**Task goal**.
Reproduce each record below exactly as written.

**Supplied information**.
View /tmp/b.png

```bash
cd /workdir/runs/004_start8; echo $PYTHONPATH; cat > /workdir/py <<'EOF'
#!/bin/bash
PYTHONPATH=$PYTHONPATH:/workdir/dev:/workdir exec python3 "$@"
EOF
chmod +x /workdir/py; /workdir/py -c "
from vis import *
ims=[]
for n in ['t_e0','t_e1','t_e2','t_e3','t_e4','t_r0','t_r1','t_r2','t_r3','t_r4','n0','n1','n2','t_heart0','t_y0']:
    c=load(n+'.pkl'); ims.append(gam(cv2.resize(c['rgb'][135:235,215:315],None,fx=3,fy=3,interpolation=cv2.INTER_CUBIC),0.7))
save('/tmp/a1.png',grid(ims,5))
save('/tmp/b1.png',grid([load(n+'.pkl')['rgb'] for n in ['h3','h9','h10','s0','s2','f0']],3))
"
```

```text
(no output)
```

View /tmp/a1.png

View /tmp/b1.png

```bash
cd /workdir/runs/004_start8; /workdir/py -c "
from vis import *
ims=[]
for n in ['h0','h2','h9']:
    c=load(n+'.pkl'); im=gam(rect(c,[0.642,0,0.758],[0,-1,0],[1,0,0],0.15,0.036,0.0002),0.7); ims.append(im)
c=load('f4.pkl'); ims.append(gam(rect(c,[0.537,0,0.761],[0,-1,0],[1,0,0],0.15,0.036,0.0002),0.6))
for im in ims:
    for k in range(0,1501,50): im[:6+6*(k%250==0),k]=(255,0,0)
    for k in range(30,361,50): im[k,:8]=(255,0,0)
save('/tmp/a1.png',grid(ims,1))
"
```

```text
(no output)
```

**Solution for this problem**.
View /tmp/b.png

```bash
cd /workdir/runs/004_start8; echo $PYTHONPATH; cat > /workdir/py <<'EOF'
#!/bin/bash
PYTHONPATH=$PYTHONPATH:/workdir/dev:/workdir exec python3 "$@"
EOF
chmod +x /workdir/py; /workdir/py -c "
from vis import *
ims=[]
for n in ['t_e0','t_e1','t_e2','t_e3','t_e4','t_r0','t_r1','t_r2','t_r3','t_r4','n0','n1','n2','t_heart0','t_y0']:
    c=load(n+'.pkl'); ims.append(gam(cv2.resize(c['rgb'][135:235,215:315],None,fx=3,fy=3,interpolation=cv2.INTER_CUBIC),0.7))
save('/tmp/a1.png',grid(ims,5))
save('/tmp/b1.png',grid([load(n+'.pkl')['rgb'] for n in ['h3','h9','h10','s0','s2','f0']],3))
"
```

```text
(no output)
```

View /tmp/a1.png

View /tmp/b1.png

```bash
cd /workdir/runs/004_start8; /workdir/py -c "
from vis import *
ims=[]
for n in ['h0','h2','h9']:
    c=load(n+'.pkl'); im=gam(rect(c,[0.642,0,0.758],[0,-1,0],[1,0,0],0.15,0.036,0.0002),0.7); ims.append(im)
c=load('f4.pkl'); ims.append(gam(rect(c,[0.537,0,0.761],[0,-1,0],[1,0,0],0.15,0.036,0.0002),0.6))
for im in ims:
    for k in range(0,1501,50): im[:6+6*(k%250==0),k]=(255,0,0)
    for k in range(30,361,50): im[k,:8]=(255,0,0)
save('/tmp/a1.png',grid(ims,1))
"
```

```text
(no output)
```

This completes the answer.